Отмщенный Парнелл достиг пика популярности, репутация его была невероятно высока. Его округ встал за него стеной. Но за день до Рождества того же года капитан Уильям Генри О’Ши подал прошение о разводе со своей женой Китти по причине ее супружеской неверности, где указал Парнелла как соответчика. Десять лет он терпел эту связь (в немалой мере из-за того, что его жена могла стать, но так и не стала наследницей своей богатой тетушки) и в 1886 году получил кресло в парламенте от Голуэя как награду за молчание. Поначалу Парнелл демонстрировал редкостную силу духа, не давая партии развалиться в разгар громкого скандала; его заместитель Тим Хили настойчиво убеждал остальных, что вождя нельзя покидать, когда земля обетованная уже показалась на горизонте. Однако вскоре под давлением католических епископов, а затем и Хили, к которому присоединились бывшие соратники, Парнелл потерял лидерство в партии, а в октябре умер, раздавленный поражением.
Поражение Парнелла всегда расценивалось его приверженцами как итог тройного предательства — капитана О’Ши, Хили и епископов, которых ставили в один ряд с Пиготтом, и слово «предатели» прочно закрепилось в представлениях Джойса о своих соотечественниках. Взрослым он видел все более четкие параллели между своей непростой судьбой и уделом Парнелла; в 1912 году он напрямую сравнивает их в своих стихах.
Для Джона Джойса падение Парнелла трагически совпало с утратой собственного благополучия: оно словно отсекло добрые старые времена и оставило ему лишь тусклое настоящее. Он делал всё, чтобы спасти вождя: даже ездил в Корк, уговаривая своих арендаторов, пока они у него еще были, голосовать за кандидата Парнелла. Его антиклерикализм стал еще свирепее, он ненавидел всех священников, особенно архиепископа Уолша и Лоуга, «мешок с требухой из Армы». Но гнев на Хили и «банду Бентри» был сильнее.

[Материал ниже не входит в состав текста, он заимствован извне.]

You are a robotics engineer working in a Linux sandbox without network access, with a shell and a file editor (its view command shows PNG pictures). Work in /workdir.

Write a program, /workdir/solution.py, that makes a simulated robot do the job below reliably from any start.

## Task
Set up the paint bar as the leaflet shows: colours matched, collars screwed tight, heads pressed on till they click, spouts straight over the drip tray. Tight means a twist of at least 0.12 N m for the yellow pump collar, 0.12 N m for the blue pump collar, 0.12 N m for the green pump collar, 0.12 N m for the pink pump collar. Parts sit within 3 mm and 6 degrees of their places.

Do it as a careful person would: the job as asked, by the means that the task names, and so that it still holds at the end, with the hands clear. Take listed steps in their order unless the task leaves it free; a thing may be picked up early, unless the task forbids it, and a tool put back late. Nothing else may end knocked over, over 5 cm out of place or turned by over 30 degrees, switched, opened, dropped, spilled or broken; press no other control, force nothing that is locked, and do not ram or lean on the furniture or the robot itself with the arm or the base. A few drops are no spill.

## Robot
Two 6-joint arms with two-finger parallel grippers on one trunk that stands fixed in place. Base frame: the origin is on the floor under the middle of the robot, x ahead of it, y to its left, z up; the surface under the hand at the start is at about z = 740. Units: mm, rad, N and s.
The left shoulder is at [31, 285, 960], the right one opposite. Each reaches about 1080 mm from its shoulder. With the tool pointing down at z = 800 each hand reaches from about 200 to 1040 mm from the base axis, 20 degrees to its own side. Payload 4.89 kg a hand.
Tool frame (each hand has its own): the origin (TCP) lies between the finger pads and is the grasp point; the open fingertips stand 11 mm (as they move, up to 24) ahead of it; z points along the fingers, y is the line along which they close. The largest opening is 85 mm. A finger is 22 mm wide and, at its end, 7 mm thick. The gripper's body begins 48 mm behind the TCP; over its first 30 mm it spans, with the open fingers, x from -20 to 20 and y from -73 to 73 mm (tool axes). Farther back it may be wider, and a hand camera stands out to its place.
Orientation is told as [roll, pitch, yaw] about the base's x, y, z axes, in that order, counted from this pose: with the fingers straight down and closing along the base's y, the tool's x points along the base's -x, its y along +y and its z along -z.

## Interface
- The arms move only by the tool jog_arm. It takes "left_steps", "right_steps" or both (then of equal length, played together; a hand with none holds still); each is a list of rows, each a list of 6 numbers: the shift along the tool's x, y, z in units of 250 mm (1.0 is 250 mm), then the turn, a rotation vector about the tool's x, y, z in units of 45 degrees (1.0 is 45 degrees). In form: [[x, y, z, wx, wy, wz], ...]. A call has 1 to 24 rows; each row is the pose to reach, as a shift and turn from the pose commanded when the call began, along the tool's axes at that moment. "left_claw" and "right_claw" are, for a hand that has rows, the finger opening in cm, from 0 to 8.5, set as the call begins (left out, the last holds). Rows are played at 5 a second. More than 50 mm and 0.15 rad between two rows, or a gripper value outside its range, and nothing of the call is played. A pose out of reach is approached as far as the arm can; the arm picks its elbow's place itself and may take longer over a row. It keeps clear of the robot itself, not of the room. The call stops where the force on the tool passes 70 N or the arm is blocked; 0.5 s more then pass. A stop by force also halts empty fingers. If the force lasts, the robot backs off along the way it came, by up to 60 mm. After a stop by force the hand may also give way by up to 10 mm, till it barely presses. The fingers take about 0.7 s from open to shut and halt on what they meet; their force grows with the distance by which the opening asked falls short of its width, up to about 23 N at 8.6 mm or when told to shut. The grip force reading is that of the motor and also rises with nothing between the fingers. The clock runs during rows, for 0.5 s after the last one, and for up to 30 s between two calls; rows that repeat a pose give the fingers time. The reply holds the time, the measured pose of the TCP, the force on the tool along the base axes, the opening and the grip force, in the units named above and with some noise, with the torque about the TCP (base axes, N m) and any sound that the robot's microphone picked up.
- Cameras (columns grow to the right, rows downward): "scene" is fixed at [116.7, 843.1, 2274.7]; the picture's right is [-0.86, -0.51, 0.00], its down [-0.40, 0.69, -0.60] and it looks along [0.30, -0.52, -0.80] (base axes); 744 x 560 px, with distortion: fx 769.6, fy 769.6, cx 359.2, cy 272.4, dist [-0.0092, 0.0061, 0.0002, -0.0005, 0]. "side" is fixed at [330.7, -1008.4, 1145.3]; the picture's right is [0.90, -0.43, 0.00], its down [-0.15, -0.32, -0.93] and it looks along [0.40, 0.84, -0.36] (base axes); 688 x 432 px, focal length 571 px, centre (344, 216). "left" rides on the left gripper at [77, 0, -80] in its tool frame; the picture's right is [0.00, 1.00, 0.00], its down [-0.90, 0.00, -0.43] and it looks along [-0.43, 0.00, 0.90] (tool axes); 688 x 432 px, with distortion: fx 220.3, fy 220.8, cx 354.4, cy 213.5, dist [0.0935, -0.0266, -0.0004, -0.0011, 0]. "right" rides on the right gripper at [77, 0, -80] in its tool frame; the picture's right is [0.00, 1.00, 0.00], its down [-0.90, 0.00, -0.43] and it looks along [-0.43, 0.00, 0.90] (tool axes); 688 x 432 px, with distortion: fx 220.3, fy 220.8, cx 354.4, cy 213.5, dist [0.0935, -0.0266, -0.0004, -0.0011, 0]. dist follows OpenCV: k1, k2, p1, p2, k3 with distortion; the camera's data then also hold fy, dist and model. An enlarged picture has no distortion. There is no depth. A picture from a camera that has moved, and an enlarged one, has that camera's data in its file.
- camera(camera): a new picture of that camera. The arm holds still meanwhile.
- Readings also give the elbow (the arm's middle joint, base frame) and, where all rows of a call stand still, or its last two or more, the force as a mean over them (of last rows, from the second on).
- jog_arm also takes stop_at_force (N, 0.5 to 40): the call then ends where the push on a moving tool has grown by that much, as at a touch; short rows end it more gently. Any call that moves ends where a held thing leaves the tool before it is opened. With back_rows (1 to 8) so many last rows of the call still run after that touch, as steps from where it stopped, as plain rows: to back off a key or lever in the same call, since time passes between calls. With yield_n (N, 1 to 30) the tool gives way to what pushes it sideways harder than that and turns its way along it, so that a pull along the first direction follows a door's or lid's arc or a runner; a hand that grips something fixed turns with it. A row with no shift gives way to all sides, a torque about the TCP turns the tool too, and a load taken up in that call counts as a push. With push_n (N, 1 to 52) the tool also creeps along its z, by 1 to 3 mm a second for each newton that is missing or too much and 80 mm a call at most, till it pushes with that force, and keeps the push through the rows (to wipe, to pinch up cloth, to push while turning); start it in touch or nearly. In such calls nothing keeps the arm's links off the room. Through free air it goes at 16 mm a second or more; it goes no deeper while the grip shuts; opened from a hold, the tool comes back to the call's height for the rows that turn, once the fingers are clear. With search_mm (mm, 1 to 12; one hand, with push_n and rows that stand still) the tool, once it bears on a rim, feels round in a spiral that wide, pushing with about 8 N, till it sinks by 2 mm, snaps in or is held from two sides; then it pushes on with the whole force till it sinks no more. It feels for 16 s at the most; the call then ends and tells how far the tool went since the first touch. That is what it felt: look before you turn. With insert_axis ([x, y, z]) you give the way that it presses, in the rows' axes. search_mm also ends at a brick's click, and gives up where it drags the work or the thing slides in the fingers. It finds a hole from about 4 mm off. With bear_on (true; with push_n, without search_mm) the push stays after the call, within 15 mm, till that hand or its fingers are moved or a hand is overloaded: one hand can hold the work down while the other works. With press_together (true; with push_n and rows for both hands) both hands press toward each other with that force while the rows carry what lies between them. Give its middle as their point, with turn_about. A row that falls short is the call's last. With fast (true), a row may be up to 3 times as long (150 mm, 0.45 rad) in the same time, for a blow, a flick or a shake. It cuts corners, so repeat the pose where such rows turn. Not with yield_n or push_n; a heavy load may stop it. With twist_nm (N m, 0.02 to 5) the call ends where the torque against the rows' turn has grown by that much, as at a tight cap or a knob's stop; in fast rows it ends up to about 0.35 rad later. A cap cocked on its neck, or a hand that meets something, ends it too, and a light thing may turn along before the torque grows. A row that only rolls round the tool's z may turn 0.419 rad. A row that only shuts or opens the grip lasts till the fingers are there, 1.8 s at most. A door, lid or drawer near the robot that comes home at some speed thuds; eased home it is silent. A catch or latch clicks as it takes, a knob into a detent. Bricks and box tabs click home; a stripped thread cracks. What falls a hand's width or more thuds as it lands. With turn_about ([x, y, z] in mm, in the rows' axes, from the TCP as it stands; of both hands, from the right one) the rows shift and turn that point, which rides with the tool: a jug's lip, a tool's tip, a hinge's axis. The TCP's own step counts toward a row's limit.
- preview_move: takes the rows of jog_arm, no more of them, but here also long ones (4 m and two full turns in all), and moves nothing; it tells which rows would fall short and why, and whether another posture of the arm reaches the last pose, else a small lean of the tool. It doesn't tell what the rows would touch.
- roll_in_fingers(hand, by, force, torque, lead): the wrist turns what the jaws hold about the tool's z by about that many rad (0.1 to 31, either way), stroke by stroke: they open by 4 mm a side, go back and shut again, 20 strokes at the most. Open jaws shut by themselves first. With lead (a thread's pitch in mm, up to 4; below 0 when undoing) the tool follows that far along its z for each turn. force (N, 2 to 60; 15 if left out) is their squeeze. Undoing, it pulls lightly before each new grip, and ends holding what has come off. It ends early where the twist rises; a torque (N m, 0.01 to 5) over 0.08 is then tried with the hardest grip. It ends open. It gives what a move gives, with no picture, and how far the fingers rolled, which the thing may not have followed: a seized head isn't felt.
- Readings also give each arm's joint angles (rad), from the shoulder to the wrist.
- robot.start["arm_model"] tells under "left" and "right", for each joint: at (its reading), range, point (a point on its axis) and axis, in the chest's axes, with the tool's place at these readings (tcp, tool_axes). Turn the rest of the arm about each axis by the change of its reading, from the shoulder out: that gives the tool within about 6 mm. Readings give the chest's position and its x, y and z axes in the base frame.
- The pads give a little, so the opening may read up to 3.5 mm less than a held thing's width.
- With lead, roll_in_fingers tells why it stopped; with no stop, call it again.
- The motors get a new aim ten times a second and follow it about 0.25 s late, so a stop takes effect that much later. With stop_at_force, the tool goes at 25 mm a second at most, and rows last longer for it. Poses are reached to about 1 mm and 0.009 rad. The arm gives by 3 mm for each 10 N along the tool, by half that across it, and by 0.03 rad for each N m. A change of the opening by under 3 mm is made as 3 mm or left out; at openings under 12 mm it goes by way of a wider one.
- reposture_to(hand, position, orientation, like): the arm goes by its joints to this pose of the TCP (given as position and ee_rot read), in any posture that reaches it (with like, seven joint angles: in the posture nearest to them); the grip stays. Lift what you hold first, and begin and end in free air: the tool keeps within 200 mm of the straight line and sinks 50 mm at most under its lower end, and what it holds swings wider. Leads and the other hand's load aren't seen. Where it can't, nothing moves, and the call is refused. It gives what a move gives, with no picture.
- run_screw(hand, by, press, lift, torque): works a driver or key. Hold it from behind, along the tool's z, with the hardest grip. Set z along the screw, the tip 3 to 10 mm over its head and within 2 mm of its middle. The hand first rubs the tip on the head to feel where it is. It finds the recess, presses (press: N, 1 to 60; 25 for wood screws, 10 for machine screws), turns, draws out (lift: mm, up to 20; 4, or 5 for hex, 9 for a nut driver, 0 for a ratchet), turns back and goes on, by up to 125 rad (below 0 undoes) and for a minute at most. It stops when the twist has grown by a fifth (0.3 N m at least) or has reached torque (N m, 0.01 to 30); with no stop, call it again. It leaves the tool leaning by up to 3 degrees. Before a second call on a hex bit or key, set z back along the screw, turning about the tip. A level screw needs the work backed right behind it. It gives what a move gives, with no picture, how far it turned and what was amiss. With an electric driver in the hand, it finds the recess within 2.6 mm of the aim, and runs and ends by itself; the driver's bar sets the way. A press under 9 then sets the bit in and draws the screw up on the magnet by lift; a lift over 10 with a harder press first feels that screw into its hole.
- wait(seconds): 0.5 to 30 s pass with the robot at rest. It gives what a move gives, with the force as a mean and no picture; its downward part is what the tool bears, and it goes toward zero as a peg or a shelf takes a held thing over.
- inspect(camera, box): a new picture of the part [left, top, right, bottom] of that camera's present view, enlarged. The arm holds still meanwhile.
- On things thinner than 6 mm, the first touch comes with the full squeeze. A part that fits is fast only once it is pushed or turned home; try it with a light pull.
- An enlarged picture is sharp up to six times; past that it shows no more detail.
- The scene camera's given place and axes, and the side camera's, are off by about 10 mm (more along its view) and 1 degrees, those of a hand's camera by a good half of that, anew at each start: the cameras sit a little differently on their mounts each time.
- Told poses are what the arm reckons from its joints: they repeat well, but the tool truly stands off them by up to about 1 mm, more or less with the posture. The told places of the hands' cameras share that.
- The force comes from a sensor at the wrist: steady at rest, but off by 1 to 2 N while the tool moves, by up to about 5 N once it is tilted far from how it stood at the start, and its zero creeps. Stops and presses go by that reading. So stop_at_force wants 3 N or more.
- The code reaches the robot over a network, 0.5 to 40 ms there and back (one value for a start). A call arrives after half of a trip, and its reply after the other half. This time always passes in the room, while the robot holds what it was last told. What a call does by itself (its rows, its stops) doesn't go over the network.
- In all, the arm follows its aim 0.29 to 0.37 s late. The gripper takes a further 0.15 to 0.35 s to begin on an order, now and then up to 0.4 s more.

На митинге в Королевском театре он публично крикнул Хили: «Предатель!»
Вскоре после смерти Парнелла девятилетний Джеймс Джойс, так же разгневанный, как и его отец, написал стихотворение, разоблачающее Хили, под названием «Et Tu, Healy»[6]. Отец был настолько польщен, что отдал его напечатать и раздавал своим друзьям. Стихотворение не сохранилось, но Станислаус Джойс вспоминал, что Хили в нем сравнивался с Брутом, а Парнелл — с Цезарем и даже Христом. Оно заканчивалось смертью Парнелла, уподобленного орлу, с высоты взирающему на копошащуюся в грязи массу ирландских политиканов. Экземпляр отец послал в Ватикан: ответа не последовало.
Данте Конвей, твердо разделявшая позицию церкви, чувствовала себя в семье Джойсов все неуютнее. Смерть Парнелла как бы закрепила его мученичество, но не для нее. Джойс описывает рождественский ужин 1891 года, когда его отец и Джон Келли оплакивали мертвого и преданного вождя, а Данте в ядовитом благочестии поднялась и вышла из-за стола. Спор был таким громким, что его слышали Вэнсы на другой стороне улицы. А «Улисс» свидетельствует, что миссис Конвей через четыре дня покинула их дом навсегда. Более важным следствием для отца и сына было то, что в Ирландии всё отныне было пошлостью и ложью: ни одна политика и ни один политик не стоили того, чтобы на них работать.
Денежные трудности Джона Джойса росли, отчего в июне 1891 года Джеймса пришлось забрать из Кпонгоувза. Семья перебралась ближе к Дублину — в Управлении налогов началась реорганизация, среди уволенных чиновников оказался и Джон. Его не слишком ценили как работника: при сборе налогов он не раз ошибался, допускал значительные дефициты и вынужден был возмещать их генеральному сборщику, продавая свою коркскую недвижимость. Забыта была отвага, с которой он защищал свою сумку сборщика от бандита в Феникс-парке; об этом вспомнил только его сын в «Поминках…». Сперва ему не назначили никакой пенсии, но мистер Джойс воззвал к начальству, и оно согласилось выделить ему пенсион — 132 фунта два шиллинга и четыре пенса в год. В этом круге сорокадвухлетний Джон Джойс будет метаться до конца дней, как тигр в клетке. Он слишком привык к свободной жизни, такой доход был для него унизителен, да и любой из возможных мелких заработков никак не предполагал того обилия свободного времени, что выпадало ему в Налоговом ведомстве. Кляня воображаемых врагов, а порой и собственную семью, он злобно утверждал, что это их попустительство сделало его алкоголиком. Воображение рисовало ему себя не нищим, а джентльменом с временными затруднениями. Семья тоже приняла нищету — упрямо отвергая при этом само слово.